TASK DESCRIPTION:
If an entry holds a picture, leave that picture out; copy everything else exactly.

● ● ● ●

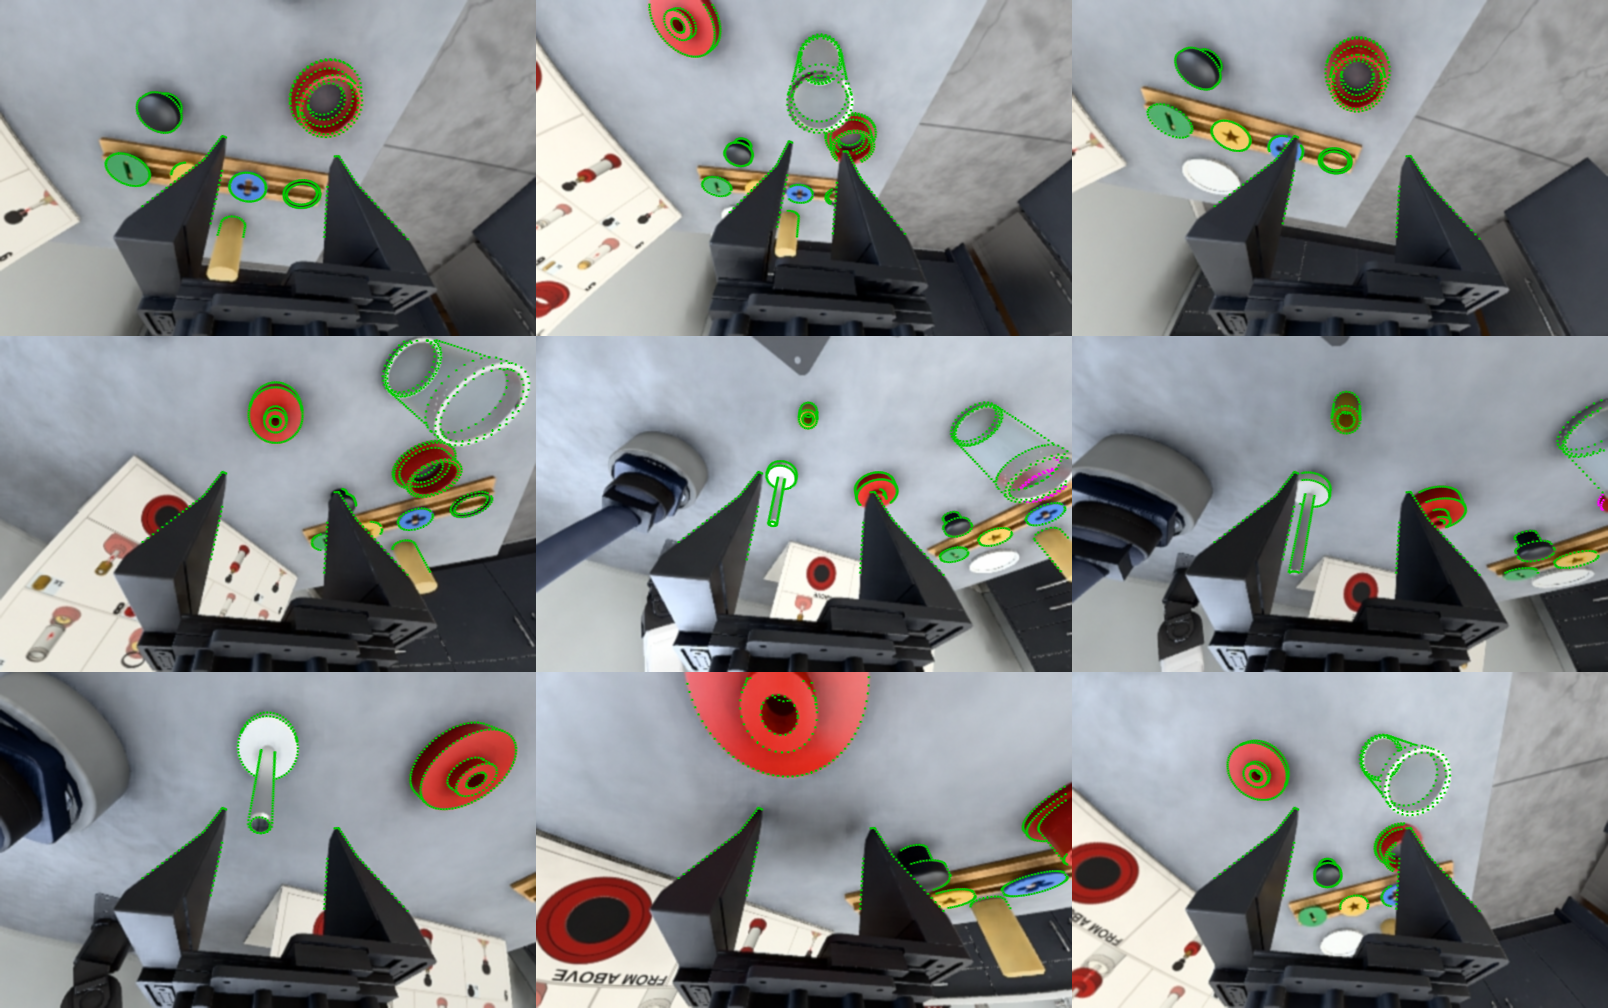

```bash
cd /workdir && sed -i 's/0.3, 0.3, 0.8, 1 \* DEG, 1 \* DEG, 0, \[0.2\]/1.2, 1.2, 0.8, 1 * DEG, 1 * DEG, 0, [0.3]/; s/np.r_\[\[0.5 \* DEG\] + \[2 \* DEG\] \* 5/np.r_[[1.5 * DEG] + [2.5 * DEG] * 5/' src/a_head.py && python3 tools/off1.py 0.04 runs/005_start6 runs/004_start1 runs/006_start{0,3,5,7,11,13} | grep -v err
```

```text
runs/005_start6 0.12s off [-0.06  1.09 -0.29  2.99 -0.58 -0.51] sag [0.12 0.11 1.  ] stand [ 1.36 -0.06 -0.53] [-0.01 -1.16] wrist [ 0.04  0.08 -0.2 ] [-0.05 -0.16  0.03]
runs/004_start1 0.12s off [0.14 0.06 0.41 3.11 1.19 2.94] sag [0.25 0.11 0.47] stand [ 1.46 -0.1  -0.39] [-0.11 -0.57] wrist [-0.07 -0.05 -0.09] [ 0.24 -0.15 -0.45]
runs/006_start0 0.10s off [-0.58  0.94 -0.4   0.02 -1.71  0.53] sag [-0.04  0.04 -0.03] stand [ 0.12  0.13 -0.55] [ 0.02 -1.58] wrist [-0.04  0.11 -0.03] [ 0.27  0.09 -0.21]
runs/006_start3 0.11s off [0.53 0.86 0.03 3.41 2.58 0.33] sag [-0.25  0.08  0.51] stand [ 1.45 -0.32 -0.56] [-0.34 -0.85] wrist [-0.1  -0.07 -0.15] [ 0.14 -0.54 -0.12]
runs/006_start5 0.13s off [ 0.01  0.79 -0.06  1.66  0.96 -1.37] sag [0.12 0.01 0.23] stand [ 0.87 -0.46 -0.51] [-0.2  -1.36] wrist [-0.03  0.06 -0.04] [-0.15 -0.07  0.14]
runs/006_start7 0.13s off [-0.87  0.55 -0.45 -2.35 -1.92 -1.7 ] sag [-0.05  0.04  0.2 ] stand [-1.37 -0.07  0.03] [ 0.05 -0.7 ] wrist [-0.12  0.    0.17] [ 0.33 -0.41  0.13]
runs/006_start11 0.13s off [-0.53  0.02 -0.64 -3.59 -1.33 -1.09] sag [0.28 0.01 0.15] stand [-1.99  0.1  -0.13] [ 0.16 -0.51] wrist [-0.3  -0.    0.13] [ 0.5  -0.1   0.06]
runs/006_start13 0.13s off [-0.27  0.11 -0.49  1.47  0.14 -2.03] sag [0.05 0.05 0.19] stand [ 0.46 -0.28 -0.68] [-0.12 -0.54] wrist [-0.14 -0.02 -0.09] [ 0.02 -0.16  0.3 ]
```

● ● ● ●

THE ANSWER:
```bash
cd /workdir && sed -i 's/0.3, 0.3, 0.8, 1 \* DEG, 1 \* DEG, 0, \[0.2\]/1.2, 1.2, 0.8, 1 * DEG, 1 * DEG, 0, [0.3]/; s/np.r_\[\[0.5 \* DEG\] + \[2 \* DEG\] \* 5/np.r_[[1.5 * DEG] + [2.5 * DEG] * 5/' src/a_head.py && python3 tools/off1.py 0.04 runs/005_start6 runs/004_start1 runs/006_start{0,3,5,7,11,13} | grep -v err
```

```text
runs/005_start6 0.12s off [-0.06  1.09 -0.29  2.99 -0.58 -0.51] sag [0.12 0.11 1.  ] stand [ 1.36 -0.06 -0.53] [-0.01 -1.16] wrist [ 0.04  0.08 -0.2 ] [-0.05 -0.16  0.03]
runs/004_start1 0.12s off [0.14 0.06 0.41 3.11 1.19 2.94] sag [0.25 0.11 0.47] stand [ 1.46 -0.1  -0.39] [-0.11 -0.57] wrist [-0.07 -0.05 -0.09] [ 0.24 -0.15 -0.45]
runs/006_start0 0.10s off [-0.58  0.94 -0.4   0.02 -1.71  0.53] sag [-0.04  0.04 -0.03] stand [ 0.12  0.13 -0.55] [ 0.02 -1.58] wrist [-0.04  0.11 -0.03] [ 0.27  0.09 -0.21]
runs/006_start3 0.11s off [0.53 0.86 0.03 3.41 2.58 0.33] sag [-0.25  0.08  0.51] stand [ 1.45 -0.32 -0.56] [-0.34 -0.85] wrist [-0.1  -0.07 -0.15] [ 0.14 -0.54 -0.12]
runs/006_start5 0.13s off [ 0.01  0.79 -0.06  1.66  0.96 -1.37] sag [0.12 0.01 0.23] stand [ 0.87 -0.46 -0.51] [-0.2  -1.36] wrist [-0.03  0.06 -0.04] [-0.15 -0.07  0.14]
runs/006_start7 0.13s off [-0.87  0.55 -0.45 -2.35 -1.92 -1.7 ] sag [-0.05  0.04  0.2 ] stand [-1.37 -0.07  0.03] [ 0.05 -0.7 ] wrist [-0.12  0.    0.17] [ 0.33 -0.41  0.13]
runs/006_start11 0.13s off [-0.53  0.02 -0.64 -3.59 -1.33 -1.09] sag [0.28 0.01 0.15] stand [-1.99  0.1  -0.13] [ 0.16 -0.51] wrist [-0.3  -0.    0.13] [ 0.5  -0.1   0.06]
runs/006_start13 0.13s off [-0.27  0.11 -0.49  1.47  0.14 -2.03] sag [0.05 0.05 0.19] stand [ 0.46 -0.28 -0.68] [-0.12 -0.54] wrist [-0.14 -0.02 -0.09] [ 0.02 -0.16  0.3 ]
```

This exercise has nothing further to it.